During Tuesday's early European trading hours, the AUD/USD currency pair erased its early-day losses and took offers near the 0.7114 level, mainly due to the risk-off market sentiment backed by the escalation of diplomatic tensions between the U.S. and China. The virus worries also undermined the perceived riskier Australian dollar and contributed to the currency pair gains. Besides, broad-based U.S. dollar strength backed by the hopes of the U.S. fiscal stimulus package also contributed to the currency pair's losses. At the moment, the AUD/USD currency pair is currently trading at 0.7139 and consolidating in the range between 0.7114 - 0.7177.
Due to the long-lasting US-China tussle and growing market worries about the ever-increasing number of coronavirus cases, the S&P 500 futures have shaved-off gains and turned negative near daily lows of 3,230 which eventually undermined the perceived riskier Australian dollar and exerted some downside pressure on the currency pair. If talking about US-China on-going war, the relationship between the world's two largest economies (US-China) got even worse, as China ordered the U.S. to close its office in Chengdu in return of the U.S. earlier move to close china's office in Houston.
Apart from the Sino-American tussle, the expectations that the much-awaited another U.S. fiscal package will be shortly released initially favored the risk-on market sentiment. The U.S. Senate Republicans introduced a $1 trillion COVID-19 aid package that would include $1,200 payments to U.S. citizens, as well as incentives for the manufacturers of personal protective equipment in the United States, rather than China. It is also worth mentioning that this package would include $190 billion in loans for small businesses and $100 billion in loans to businesses that operate seasonally or in low-income areas. These hopes became the key factor that capped further losses in the equity market and provided some support to the pair.
However, the reason behind the fresh downticks in the equity market could also be associated with the fears that the U.S.'s economic recovery could undermine amid the resurgence in coronavirus. The surge in coronavirus cases continued on its pace, especially in the United States. As in result, the investors were worried that the intensifying virus cases could undermine the economic recovery, which eventually fueled the expectation of more stimulus by the Fed.
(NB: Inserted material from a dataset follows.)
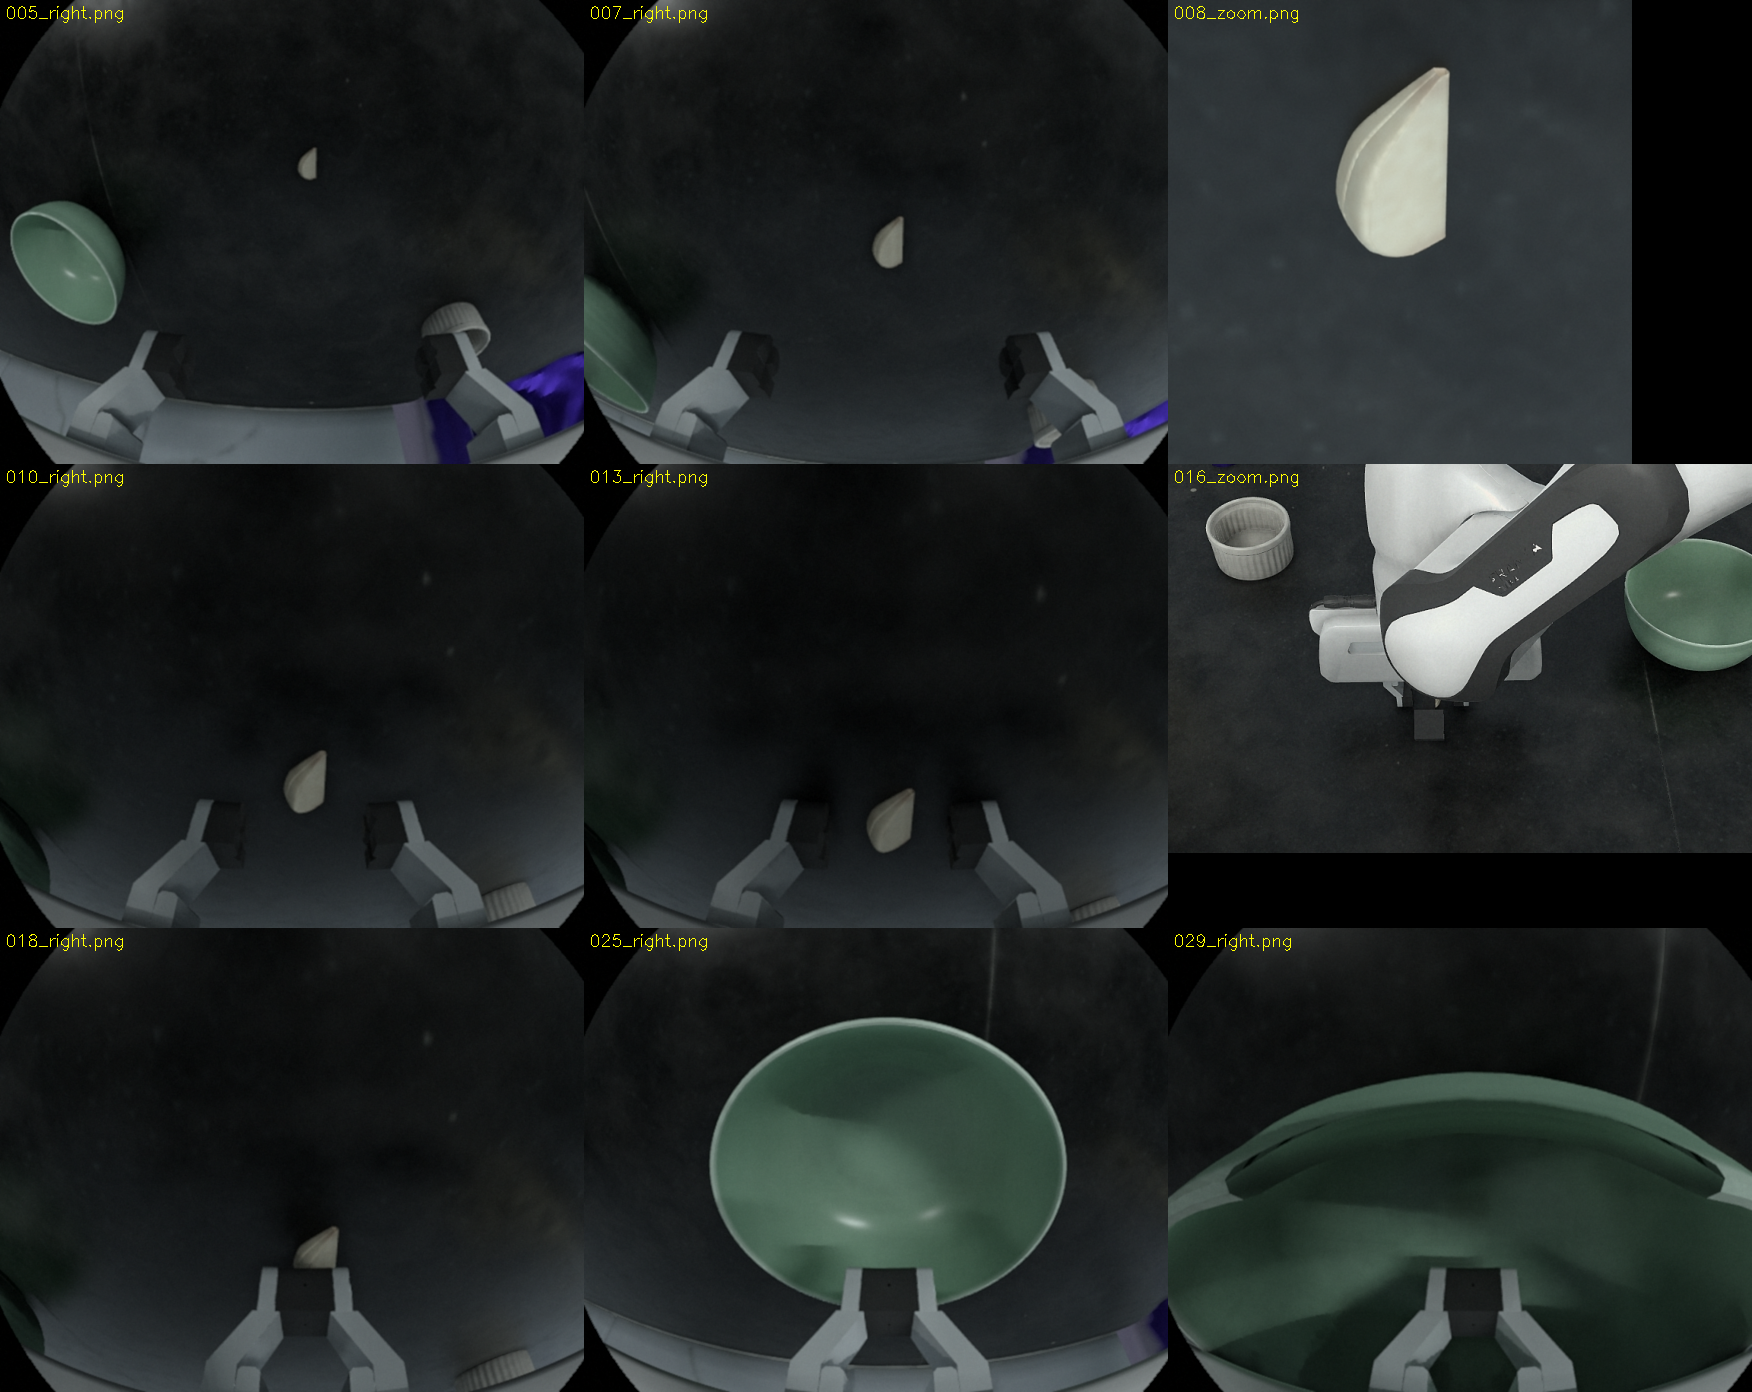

The number of coronavirus infections has crossed almost 16.30 million across the world, whereas more than 650,000 people have died globally, as per the Johns Hopkins University. Whereas, the California coronavirus cases increased by at least 10,549 on Monday to 463,439 total, which now crossed the record of Massachusetts in total COVID-19 deaths. Australia's no. 2 populous states of Victoria also reported 384 new cases on the day vs. 532 previous day's surge. In contrast, New Zealand has reported zero cases of Covid-19 for the 3rd-day in a row.
As in result, the broad-based U.S. dollar erased its early-day deeper losses and edged higher, at least for now. However, the gains in the U.S. dollar could be short-lived or temporary due to the worries that the economic recovery in the U.S. could be stopped in the wake of the resurgence in coronavirus cases. However, the gains in the U.S. dollar kept the currency pair under pressure. Whereas, the U.S. Dollar Index that tracks the greenback against a basket of other currencies recovered 0.04% to 93.773. Therefore, the bullish bias in AUD/USD has faded a bit.
Daily Support and Resistance
Pivot Point 0.7139
The AUD/USD is trading at 0.7176 level after entering the overbought territory, climbing distinctly to trade at the 0.7147 mark. Closing of a Doji candle implies the chances of a selling bias in the Aussie. On the lower front, the AUD/USD pair could sink to the 0.7120 mark, while resistance resides at 0.7150. Let's look for staying bearish below 0.7180 and buying over 0.7064. Good luck!